Beide großen Kirchen beschränkten sich darauf, die Unterzeichnung der Vereinbarung per Pressemitteilung bekannt zu geben. Einer Pressekonferenz mit Nachfragen von Journalisten schienen sie sich nicht stellen zu wollen. Dabei gäbe es so viele unbeantwortete Fragen: Woher zum Beispiel kommt das Geld für die Fortbildungen rund um das Thema sexualisierte Gewalt für die Tausende von Ehrenamtlichen in den Bistümern und Landeskirchen? Warum ist der Gesetzesentwurf über die Verlängerung der Verjährungsfristen immer noch nicht vom Parlament verabschiedet worden? Warum ist das Thema sexueller Missbrauch ein „hochsensibler Bereich“ und ein „vermintes Gelände“, wie es in Kirchenkreisen heißt, wenn sich doch anscheinend alle einig sind, dass der Schutz von Kindern und Jugendlichen verbessert werden muss?

Missbrauchsopfer Norbert Denef glaubt nicht mehr an wohlklingende Vereinbarungen. Der 63-Jährige, Mitbegründer des Netzwerks Betroffener, befindet sich seit dem 8.Juni im Hungerstreik.

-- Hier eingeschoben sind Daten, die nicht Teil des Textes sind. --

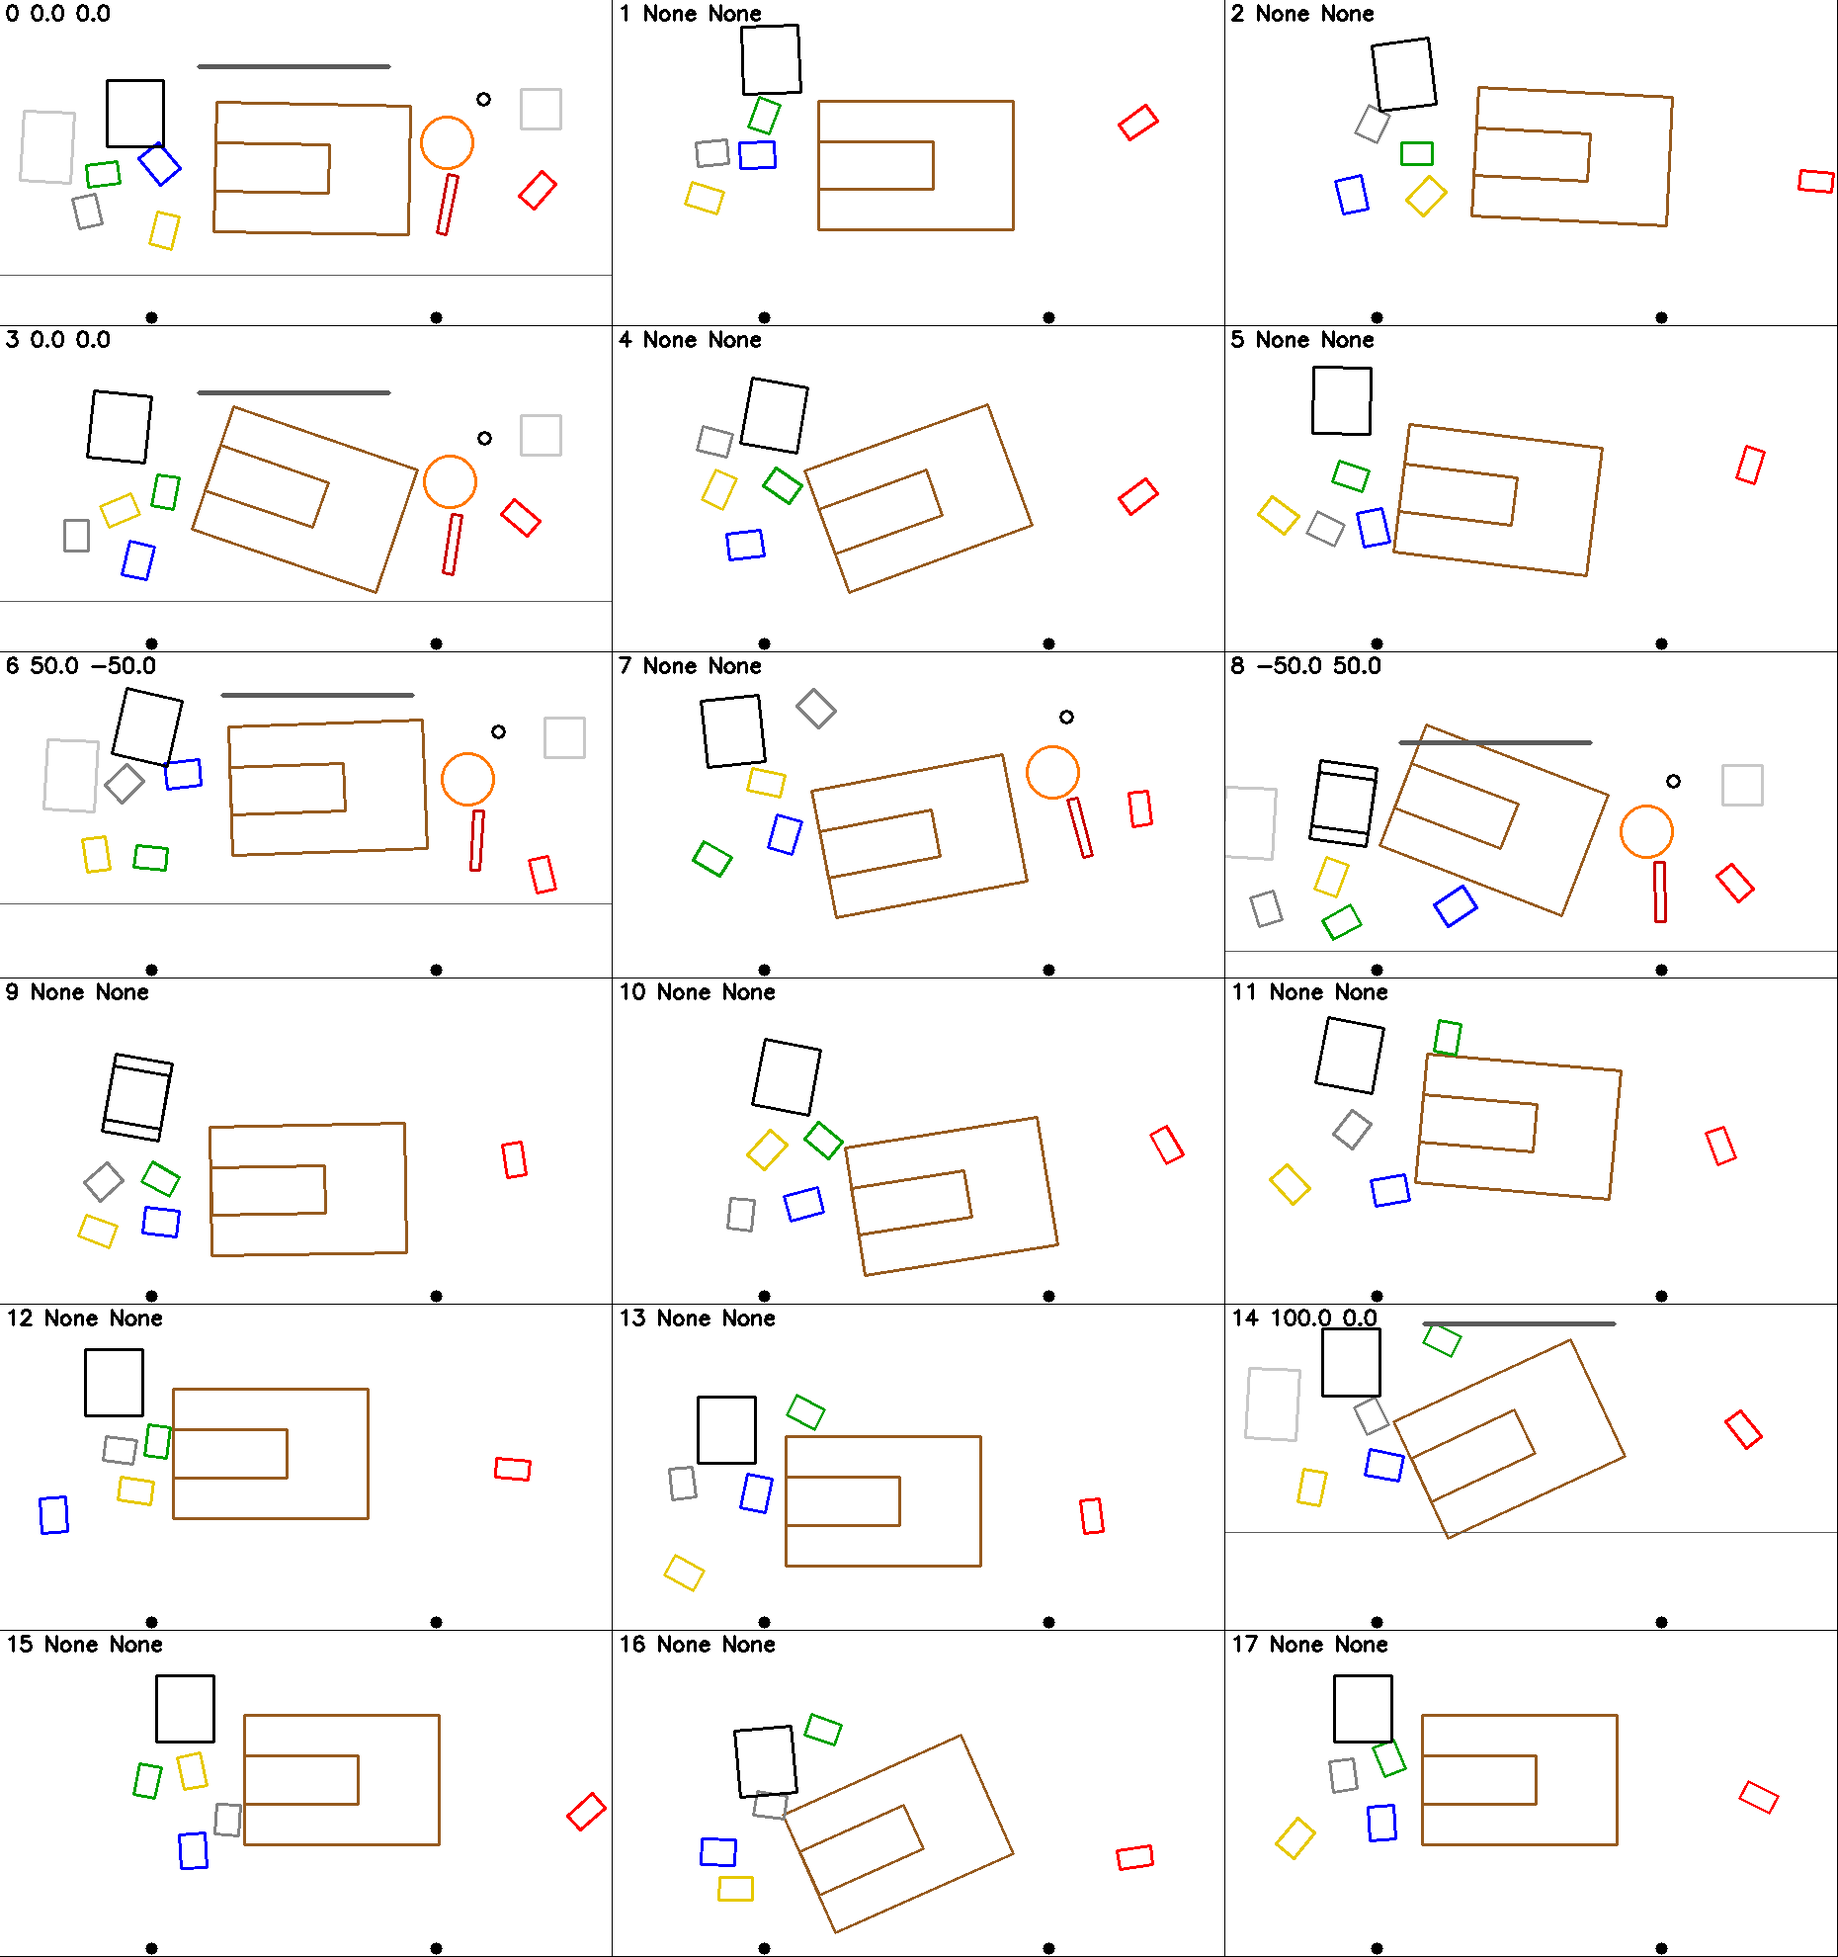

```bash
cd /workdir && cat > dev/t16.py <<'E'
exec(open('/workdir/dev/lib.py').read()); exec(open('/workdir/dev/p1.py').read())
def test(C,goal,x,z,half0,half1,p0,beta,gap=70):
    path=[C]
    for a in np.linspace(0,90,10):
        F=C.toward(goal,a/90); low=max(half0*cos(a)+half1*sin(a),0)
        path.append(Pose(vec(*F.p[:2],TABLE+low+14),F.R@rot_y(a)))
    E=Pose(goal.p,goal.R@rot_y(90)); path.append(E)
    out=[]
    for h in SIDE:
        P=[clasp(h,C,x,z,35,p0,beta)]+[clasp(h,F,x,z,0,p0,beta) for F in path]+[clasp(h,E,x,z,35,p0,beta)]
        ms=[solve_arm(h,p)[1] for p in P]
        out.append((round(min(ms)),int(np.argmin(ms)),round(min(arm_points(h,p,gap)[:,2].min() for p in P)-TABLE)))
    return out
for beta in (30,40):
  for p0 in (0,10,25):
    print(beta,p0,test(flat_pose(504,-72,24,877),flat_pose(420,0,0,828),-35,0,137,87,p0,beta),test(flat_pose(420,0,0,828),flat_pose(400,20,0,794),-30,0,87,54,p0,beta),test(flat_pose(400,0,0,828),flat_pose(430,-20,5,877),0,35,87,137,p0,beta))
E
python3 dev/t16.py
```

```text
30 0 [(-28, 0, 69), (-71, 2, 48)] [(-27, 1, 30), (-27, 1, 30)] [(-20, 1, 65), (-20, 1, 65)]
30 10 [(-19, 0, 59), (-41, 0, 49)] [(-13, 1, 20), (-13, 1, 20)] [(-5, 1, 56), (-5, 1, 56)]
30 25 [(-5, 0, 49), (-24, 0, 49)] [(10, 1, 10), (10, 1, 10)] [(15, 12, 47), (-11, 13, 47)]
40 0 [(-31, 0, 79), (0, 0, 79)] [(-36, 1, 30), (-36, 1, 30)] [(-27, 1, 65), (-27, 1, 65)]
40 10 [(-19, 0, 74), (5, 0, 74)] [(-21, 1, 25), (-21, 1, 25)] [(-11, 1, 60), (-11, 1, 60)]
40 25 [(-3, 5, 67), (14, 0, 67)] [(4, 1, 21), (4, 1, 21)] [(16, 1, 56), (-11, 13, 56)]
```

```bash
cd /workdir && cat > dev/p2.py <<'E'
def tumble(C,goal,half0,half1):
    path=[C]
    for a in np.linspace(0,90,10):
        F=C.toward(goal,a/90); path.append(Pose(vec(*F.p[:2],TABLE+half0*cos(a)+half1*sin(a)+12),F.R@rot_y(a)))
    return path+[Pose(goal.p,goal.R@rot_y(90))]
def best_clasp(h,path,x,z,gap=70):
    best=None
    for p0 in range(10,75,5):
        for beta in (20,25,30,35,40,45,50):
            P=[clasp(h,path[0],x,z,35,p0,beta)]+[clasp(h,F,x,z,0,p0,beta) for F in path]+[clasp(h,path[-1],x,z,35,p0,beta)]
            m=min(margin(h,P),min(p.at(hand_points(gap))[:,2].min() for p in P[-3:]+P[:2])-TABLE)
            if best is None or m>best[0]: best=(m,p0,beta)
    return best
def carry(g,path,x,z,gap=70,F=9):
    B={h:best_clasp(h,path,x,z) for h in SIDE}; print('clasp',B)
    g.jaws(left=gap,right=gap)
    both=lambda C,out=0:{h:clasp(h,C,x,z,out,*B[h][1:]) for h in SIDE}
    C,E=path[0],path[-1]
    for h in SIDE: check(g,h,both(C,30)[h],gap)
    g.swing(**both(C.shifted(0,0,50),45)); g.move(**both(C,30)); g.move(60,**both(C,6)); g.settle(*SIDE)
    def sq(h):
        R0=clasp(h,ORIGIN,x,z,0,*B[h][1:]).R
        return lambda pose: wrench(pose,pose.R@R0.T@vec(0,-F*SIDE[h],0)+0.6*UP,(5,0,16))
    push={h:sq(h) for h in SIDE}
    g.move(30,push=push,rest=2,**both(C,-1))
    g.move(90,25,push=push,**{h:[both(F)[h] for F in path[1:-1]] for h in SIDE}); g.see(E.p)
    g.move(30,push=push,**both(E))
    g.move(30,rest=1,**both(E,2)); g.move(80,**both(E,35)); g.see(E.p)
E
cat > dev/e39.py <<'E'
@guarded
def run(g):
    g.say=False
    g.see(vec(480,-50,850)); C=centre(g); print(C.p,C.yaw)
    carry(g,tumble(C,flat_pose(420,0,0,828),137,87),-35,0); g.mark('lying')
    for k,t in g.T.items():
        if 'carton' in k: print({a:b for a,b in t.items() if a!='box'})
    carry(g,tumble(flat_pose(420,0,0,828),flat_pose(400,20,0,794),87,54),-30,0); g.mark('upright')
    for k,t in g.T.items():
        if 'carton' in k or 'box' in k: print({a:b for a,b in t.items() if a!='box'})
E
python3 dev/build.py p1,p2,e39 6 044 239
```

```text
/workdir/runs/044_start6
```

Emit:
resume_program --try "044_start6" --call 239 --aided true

Wie der unabhängige Missbrauchsbeauftragte der Bundesregierung, Johannes-Wilhelm Rörig, will sich auch Denef nicht damit abfinden, dass Täter schon fünf Jahre nach ihrem Vergehen rechtlich nicht mehr zur Verantwortung gezogen werden können. Warum leisten die Kirchen nicht gemeinsam mit dem Beauftragten der Bundesregierung Lobbyarbeit? Warum wurde die Forderung nicht in ihre Vereinbarung übernommen? Fürchten sich die Kirchen womöglich vor Prozessen gegen unentdeckte Täter in ihren eigenen Reihen? Fest steht: Von dem angestrebten offenen Umgang mit dem Thema sexueller Gewalt sind politische Parteien und auch die Kirchen noch weit entfernt.